Are high mountains possible with random map generation

openttd

I'd like to generate a map with a few big mountains to vary up the landscape and add some challenge.
So far, even using Alpinist, all I get are high plateaus at about 2000m / 6000ft and most of the map ends up at that altitude.

What I'm looking for is peaks that jut out from the land more suddenly and don't take a ton of space. Things that can go up to 7000m / 20,000ft I also wouldn't expect them to be exploitable during the game.

Is there a way to get that with random generation or will I have to use the scenario editor?

Best Answer

Settings for a mountainous region with altitudes in the 60 units or so

By fiddling with landscape generation in the scenario editor, I realized two important things:

The game only has 45° slopes and no concept of drops/cliffs

What this means is that if you want a peak at Z coordinate 80, and your base land level is at Z coordinate 1, the game will to go from 80 to 1 tile by tile, one vertical unit at a time. This means peaks take a lot of space on a map.

Consequently...

Higher peaks need larger maps

On smaller maps, the game seems to "hold back" on altitude, possibly because of the above requirement. 512x512 maps are never going to get big heights. 1024x1024 start getting altitudes in the 60 units. I tried a 4096x4096 map and finally got things in the 80 units.

I did not manage to reach anything near the maximum of 255 units.

Other important settings

Terrain Type

Alpinist, not surprisingly, seems required for this to work.

Maximum Map Height

This seems to be a cut-off point rather than indicating a range.

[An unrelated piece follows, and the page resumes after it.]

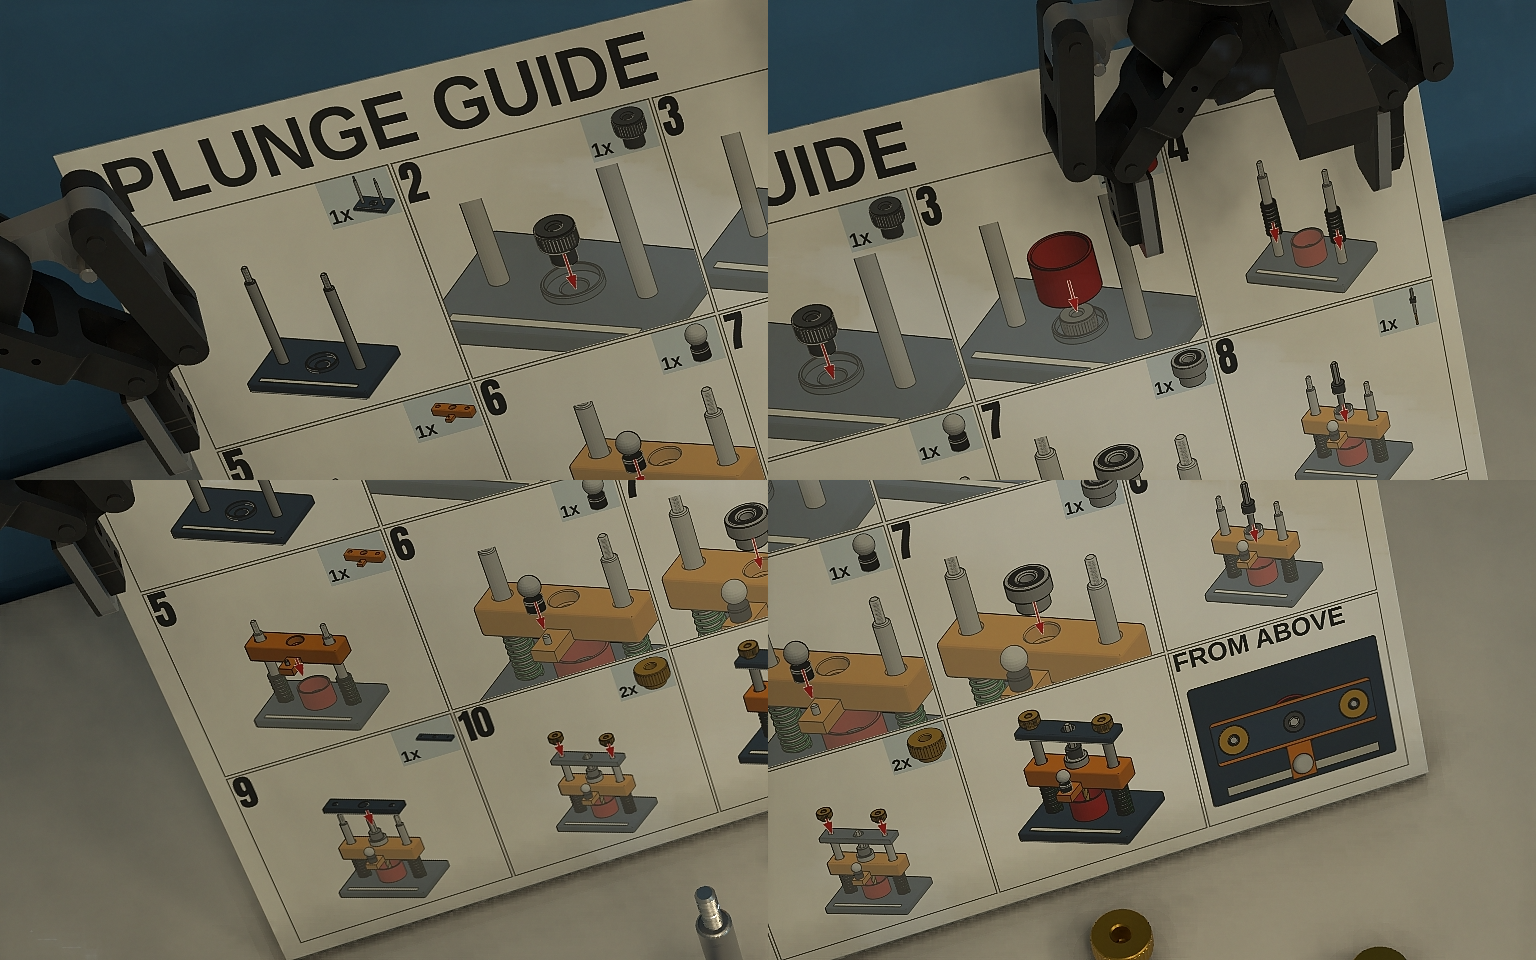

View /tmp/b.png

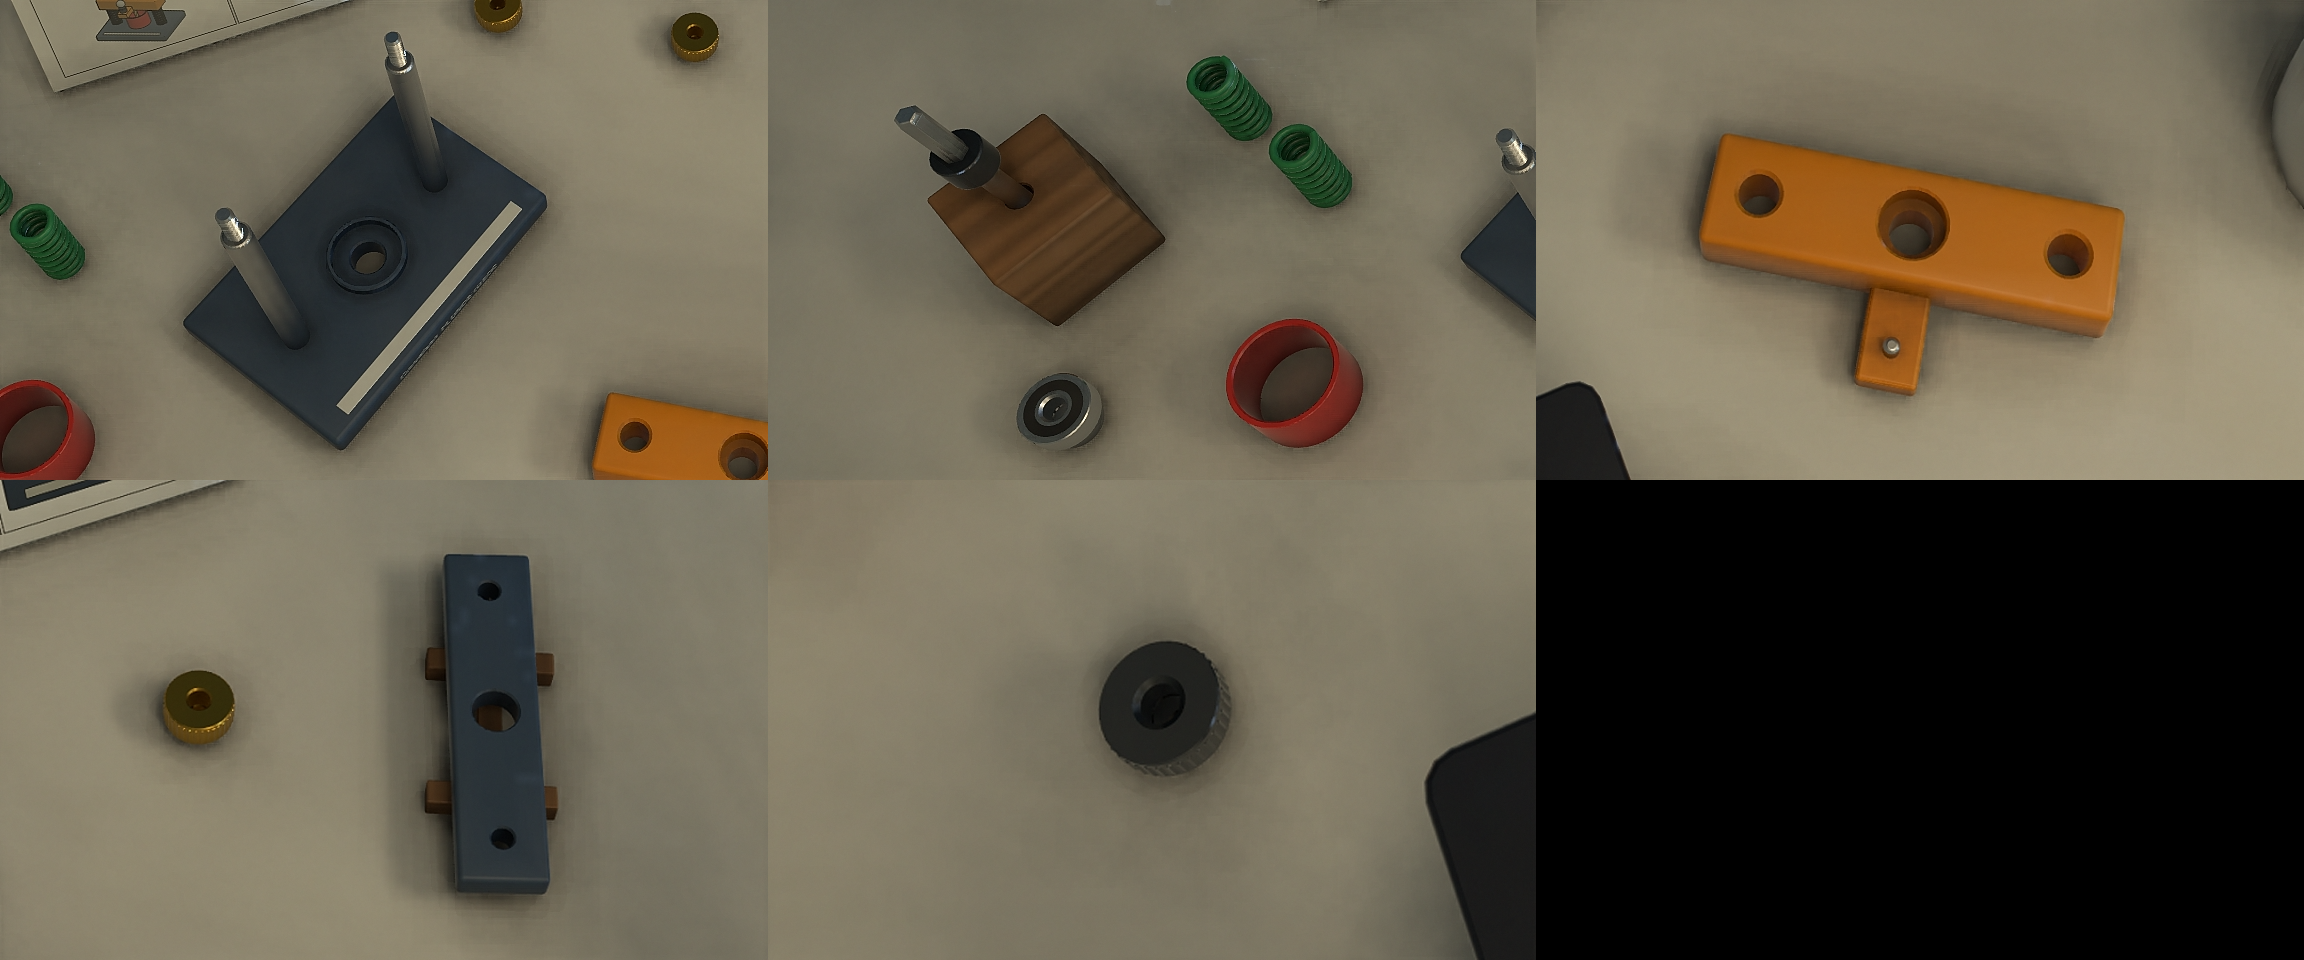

Setting it to 255 (max) does not seem to suddenly create higher mountains. It does change the altitude colors in the game though, so it seems best to keep it close to the maximum height generated based on the other settings.

If the settings give a maximum height of about 60 units, setting this to 65 means the highest altitude will show as white on the map.

Roughness

Rough to Very Rough seems needed to get sharp mountains. Still, the game will often create plateaus, sometimes large ones, on top of mountains.

Keeping the Smooth setting will create spread-out hills of low altitude. Not what we're looking for here.

Variety Distribution

Medium or High seems to give good results. Lower settings seem to either create a mostly flat land, or map cut in two halves, one big mountain and a valley.

The Very High setting seems to cut down the size of mountains too much.

Sea Level

I didn't fiddle with this much but I assume a Very Low setting is better if you still want valleys not covered in snow (though fiddling with the Snow Line level might also do the trick).